On the other hand, when inflation is high, loan rates usually rise to compensate. When the prime rate is twenty-one percent, that means that a business borrower has to make a minimum of twenty-one percent on the money just to break even. That's if they're a prime customer. Making twenty one percent is tough. The reason you borrowed ("rented") the money was because you have a use for it to make money. There's a lot fewer opportunities that make enough over twenty-one percent to make them worthwhile, than there are opportunities making enough over seven. This is one reason why inflation is a Bad Thing.
What alternatives exist is a major factor on the supply side, as well. If you absolutely must invest your money in US Government securities, that's where you're going to invest, and since you're increasing the supply of money to the treasury, the price is less. Supply and Demand. This is one of the many reasons why Congress' handling of the social security trust fund is a national disgrace. If they were private trustees, they would be held liable for not investing it where the best returns are. If, however, you think that stocks are looking more attractive now, that means that the supply of money for loans will shrink by whatever dollars you move out, and the rates will rise. The effect for any one person is small, but there are a lot of people in the market. In aggregate, it's many trillions of dollars. Supply and demand.

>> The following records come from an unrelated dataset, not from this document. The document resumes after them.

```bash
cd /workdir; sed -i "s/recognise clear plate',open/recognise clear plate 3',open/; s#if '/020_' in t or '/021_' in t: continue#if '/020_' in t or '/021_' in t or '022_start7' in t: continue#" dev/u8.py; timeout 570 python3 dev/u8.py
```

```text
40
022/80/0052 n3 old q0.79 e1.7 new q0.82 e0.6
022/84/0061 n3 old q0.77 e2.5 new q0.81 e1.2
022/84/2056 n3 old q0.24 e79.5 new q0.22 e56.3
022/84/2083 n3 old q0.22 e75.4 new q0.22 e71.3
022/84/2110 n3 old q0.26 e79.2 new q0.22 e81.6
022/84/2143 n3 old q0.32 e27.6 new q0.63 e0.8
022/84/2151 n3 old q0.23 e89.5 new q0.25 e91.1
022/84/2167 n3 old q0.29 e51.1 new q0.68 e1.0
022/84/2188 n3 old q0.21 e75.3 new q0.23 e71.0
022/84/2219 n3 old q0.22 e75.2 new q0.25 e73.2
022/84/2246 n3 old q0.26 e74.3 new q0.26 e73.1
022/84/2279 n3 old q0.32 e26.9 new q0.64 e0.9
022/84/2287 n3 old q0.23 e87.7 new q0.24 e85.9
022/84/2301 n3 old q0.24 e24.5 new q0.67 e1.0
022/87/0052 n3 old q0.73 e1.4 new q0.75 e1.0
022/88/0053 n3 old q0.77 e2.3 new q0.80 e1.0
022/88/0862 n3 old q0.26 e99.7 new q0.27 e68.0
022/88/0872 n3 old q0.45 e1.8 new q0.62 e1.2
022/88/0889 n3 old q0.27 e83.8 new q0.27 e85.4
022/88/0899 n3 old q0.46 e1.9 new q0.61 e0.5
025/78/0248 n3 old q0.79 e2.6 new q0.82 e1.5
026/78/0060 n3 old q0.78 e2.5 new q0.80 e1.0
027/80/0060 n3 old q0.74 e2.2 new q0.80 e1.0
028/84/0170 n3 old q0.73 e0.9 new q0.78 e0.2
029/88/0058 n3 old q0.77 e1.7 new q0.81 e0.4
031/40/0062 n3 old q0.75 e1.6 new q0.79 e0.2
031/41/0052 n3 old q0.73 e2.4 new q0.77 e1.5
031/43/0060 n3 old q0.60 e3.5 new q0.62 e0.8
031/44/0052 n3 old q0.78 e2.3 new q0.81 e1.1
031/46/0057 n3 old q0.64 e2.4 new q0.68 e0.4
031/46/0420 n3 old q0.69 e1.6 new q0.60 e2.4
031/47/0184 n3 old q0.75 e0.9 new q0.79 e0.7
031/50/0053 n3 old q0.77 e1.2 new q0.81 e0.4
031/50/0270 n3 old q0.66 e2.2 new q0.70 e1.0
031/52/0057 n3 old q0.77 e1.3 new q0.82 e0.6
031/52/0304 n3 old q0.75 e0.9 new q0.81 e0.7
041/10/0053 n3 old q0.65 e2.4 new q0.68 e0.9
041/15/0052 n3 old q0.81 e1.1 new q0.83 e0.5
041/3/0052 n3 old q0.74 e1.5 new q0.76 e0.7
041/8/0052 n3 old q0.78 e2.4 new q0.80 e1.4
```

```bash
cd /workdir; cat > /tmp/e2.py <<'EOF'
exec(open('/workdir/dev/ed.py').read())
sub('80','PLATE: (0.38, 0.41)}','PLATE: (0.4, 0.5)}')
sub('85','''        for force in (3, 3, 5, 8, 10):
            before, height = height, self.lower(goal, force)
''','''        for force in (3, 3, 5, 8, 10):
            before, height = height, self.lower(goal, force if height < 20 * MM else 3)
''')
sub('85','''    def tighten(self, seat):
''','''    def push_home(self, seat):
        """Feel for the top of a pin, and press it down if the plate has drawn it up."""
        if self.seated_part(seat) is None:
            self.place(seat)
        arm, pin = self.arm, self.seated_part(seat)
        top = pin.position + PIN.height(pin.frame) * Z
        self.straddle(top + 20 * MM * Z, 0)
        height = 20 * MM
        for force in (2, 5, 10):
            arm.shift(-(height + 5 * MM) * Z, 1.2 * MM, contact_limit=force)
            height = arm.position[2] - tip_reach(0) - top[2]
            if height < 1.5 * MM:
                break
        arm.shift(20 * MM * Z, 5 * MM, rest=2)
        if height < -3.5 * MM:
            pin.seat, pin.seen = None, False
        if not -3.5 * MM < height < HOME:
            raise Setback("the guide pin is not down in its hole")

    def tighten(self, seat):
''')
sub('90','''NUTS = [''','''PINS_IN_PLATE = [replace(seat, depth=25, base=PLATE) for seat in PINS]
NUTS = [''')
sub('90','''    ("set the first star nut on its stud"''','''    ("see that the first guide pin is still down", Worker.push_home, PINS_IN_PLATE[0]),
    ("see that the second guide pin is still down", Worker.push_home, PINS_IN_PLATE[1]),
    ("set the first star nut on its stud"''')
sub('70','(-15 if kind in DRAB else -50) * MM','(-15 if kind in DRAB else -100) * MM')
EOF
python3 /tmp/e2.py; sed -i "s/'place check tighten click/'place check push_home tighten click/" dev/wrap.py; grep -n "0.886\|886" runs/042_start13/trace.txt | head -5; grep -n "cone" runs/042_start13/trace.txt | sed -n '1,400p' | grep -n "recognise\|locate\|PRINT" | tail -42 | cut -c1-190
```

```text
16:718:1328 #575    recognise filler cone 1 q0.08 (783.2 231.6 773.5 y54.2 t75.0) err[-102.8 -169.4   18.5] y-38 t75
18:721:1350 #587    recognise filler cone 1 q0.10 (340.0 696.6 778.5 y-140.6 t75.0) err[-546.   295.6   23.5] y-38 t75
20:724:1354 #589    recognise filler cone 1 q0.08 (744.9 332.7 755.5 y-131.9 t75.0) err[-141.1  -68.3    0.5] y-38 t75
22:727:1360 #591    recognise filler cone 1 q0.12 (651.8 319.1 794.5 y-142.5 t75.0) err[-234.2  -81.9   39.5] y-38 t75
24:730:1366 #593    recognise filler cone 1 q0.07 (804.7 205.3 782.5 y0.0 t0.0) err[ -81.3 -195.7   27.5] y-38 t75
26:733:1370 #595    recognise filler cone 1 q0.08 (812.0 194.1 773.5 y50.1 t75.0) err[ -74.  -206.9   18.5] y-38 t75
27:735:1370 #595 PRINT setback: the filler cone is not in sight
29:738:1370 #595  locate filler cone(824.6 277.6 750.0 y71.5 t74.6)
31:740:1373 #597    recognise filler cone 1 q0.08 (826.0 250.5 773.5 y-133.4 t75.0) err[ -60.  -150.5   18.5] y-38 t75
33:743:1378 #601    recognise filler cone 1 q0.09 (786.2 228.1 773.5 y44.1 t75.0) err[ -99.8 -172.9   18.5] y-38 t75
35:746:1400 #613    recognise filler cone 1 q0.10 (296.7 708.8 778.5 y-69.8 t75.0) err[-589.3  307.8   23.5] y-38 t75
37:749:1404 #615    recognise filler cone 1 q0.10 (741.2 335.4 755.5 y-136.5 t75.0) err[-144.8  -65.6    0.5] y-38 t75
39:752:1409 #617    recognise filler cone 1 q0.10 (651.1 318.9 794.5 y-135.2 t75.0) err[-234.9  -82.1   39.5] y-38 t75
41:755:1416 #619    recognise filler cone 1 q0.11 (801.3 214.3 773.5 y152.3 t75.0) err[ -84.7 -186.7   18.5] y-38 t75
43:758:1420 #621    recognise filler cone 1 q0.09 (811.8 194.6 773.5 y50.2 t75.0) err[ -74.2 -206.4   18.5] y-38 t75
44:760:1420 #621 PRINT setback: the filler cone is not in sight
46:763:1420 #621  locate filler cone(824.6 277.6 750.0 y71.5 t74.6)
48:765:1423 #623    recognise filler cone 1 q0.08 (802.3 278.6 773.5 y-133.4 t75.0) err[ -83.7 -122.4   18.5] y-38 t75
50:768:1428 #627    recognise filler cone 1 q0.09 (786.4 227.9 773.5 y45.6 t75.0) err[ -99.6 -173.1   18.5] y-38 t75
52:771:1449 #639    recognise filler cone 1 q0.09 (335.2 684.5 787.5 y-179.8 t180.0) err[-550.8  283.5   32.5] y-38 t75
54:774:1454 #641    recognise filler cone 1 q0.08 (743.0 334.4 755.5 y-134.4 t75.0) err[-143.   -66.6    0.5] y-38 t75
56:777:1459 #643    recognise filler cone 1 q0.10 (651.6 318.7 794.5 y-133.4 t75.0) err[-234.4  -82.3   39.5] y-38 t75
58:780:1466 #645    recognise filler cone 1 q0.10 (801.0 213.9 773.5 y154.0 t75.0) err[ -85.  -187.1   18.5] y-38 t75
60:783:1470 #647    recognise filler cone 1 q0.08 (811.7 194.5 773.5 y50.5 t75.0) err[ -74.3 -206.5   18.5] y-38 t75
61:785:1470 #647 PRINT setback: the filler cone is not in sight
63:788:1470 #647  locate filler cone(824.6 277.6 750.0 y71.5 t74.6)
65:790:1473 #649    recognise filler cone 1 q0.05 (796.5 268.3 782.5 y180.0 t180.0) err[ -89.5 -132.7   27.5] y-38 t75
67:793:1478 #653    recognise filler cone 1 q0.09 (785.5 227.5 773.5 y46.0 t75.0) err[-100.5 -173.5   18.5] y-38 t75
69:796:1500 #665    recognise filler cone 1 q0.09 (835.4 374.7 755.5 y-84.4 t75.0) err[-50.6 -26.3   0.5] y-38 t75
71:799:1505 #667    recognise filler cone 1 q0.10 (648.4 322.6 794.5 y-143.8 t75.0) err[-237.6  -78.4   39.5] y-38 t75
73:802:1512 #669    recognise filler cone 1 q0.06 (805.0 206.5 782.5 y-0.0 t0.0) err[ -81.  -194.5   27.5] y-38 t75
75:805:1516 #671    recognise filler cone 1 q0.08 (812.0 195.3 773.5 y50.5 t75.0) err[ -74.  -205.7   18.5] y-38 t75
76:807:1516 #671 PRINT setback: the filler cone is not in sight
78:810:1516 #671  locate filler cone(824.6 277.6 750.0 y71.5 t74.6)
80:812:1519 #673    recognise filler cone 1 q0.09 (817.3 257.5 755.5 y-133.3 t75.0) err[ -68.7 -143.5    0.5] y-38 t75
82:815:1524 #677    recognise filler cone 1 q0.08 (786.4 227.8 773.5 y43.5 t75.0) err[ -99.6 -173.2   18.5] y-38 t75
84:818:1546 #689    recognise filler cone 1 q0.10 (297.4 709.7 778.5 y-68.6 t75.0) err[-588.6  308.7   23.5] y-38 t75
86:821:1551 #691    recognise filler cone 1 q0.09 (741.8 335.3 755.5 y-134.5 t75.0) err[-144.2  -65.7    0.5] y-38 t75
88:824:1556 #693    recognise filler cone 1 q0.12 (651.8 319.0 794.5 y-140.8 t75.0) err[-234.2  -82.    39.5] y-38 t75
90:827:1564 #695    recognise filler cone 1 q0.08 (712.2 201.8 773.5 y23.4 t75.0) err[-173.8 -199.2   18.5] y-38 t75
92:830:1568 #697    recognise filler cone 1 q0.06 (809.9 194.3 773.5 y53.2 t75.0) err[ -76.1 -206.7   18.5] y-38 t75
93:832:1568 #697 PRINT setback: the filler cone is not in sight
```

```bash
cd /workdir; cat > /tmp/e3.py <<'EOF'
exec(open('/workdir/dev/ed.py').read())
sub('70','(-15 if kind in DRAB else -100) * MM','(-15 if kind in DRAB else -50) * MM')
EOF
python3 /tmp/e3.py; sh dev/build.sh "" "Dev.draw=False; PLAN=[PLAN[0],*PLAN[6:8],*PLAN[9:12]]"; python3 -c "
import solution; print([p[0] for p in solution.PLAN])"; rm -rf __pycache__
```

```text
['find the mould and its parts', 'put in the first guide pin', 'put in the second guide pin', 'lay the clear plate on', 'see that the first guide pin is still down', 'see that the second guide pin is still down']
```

Savings rates means a lot, also. When there is a lot of new money coming available in the borrowers market that money is going to be cheaper to borrow, in the form of lower interest rates. This is partially why rates went down throughout 2002, and stayed down into 2003, and 2004. People who had been burned in stocks wanted nice "safe" mortgage bonds. When there is comparatively little new money coming into the market, the only source becomes old loans being paid off. Negative savings or negative investments in the bond market means that what money is coming off older loans is at least partially being used to fund the withdrawals. Competition for money gets fierce, and price - by which I mean interest rate - rises. Supply and Demand.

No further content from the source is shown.